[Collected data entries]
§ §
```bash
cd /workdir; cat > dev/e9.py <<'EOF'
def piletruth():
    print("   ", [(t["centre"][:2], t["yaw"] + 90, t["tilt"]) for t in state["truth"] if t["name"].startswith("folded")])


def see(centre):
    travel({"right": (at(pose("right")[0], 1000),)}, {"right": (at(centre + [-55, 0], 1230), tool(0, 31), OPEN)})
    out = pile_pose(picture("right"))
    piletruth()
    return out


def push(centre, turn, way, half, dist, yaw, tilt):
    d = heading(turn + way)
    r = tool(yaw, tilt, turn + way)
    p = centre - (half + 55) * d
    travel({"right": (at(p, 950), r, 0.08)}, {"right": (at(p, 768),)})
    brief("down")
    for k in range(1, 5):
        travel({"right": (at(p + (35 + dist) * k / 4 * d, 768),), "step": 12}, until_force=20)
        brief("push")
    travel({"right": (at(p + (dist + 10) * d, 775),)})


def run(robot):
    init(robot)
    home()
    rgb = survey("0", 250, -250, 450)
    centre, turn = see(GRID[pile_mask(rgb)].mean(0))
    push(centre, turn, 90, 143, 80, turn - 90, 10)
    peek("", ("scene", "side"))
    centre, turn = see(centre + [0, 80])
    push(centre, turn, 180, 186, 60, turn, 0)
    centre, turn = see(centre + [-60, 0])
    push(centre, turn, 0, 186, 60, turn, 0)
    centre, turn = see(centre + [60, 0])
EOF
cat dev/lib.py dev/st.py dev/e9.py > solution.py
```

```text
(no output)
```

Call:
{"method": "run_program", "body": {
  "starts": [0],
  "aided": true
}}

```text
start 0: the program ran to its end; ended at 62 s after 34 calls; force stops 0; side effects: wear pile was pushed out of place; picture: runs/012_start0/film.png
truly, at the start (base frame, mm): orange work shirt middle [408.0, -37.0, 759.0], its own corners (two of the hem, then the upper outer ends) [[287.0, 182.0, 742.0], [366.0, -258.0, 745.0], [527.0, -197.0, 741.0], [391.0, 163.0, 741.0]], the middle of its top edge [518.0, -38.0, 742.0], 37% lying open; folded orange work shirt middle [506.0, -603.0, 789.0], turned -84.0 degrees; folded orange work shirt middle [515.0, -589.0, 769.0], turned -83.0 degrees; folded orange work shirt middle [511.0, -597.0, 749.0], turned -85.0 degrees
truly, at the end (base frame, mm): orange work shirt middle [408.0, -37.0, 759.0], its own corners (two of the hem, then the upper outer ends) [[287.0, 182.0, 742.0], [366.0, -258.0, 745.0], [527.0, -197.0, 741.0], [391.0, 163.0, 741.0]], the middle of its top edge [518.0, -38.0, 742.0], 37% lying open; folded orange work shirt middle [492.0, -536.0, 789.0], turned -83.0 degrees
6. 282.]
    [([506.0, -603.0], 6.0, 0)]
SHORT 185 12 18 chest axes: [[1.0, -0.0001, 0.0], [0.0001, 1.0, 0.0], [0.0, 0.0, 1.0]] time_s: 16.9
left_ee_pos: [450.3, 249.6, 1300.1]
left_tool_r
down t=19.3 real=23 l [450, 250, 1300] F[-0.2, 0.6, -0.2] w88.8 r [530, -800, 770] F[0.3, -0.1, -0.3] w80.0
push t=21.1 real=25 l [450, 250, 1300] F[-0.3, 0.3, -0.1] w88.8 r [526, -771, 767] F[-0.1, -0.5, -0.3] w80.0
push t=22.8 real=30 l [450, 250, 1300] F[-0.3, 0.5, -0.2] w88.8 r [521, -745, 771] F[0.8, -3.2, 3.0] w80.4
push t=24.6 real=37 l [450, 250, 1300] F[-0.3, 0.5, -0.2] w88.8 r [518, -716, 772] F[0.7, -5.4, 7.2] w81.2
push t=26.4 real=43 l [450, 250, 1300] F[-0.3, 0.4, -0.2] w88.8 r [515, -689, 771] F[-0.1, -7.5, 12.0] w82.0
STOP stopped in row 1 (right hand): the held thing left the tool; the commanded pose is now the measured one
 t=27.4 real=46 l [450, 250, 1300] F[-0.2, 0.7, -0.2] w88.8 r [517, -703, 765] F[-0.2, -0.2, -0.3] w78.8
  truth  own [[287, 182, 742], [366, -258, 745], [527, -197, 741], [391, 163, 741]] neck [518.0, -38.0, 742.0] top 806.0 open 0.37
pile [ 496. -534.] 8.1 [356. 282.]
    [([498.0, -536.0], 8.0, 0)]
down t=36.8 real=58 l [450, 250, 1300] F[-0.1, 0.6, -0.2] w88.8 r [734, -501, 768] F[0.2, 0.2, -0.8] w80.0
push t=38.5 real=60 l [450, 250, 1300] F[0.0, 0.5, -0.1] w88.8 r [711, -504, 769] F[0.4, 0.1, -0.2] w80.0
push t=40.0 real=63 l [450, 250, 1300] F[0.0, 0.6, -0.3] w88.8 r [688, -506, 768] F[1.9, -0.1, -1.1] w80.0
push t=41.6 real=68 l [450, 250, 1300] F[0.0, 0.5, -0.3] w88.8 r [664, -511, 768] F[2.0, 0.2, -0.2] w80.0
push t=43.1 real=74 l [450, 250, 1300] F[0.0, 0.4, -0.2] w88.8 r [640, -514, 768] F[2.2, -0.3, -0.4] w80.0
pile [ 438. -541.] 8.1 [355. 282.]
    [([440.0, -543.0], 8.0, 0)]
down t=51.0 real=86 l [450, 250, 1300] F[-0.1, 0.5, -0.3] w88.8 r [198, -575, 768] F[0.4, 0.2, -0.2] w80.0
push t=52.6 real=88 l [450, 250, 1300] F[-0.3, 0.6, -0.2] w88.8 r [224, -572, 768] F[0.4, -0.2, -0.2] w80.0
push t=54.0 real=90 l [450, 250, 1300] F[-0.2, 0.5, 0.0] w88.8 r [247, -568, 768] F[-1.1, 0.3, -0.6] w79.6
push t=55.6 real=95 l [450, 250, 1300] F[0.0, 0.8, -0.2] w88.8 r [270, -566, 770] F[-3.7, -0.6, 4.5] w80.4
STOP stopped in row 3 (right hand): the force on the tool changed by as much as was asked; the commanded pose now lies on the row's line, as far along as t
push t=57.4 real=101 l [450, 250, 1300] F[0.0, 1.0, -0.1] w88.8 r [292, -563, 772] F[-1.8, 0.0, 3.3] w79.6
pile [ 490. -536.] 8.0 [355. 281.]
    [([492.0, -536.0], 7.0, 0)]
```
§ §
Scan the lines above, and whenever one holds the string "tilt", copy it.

    print("   ", [(t["centre"][:2], t["yaw"] + 90, t["tilt"]) for t in state["truth"] if t["name"].startswith("folded")])
def push(centre, turn, way, half, dist, yaw, tilt):
    r = tool(yaw, tilt, turn + way)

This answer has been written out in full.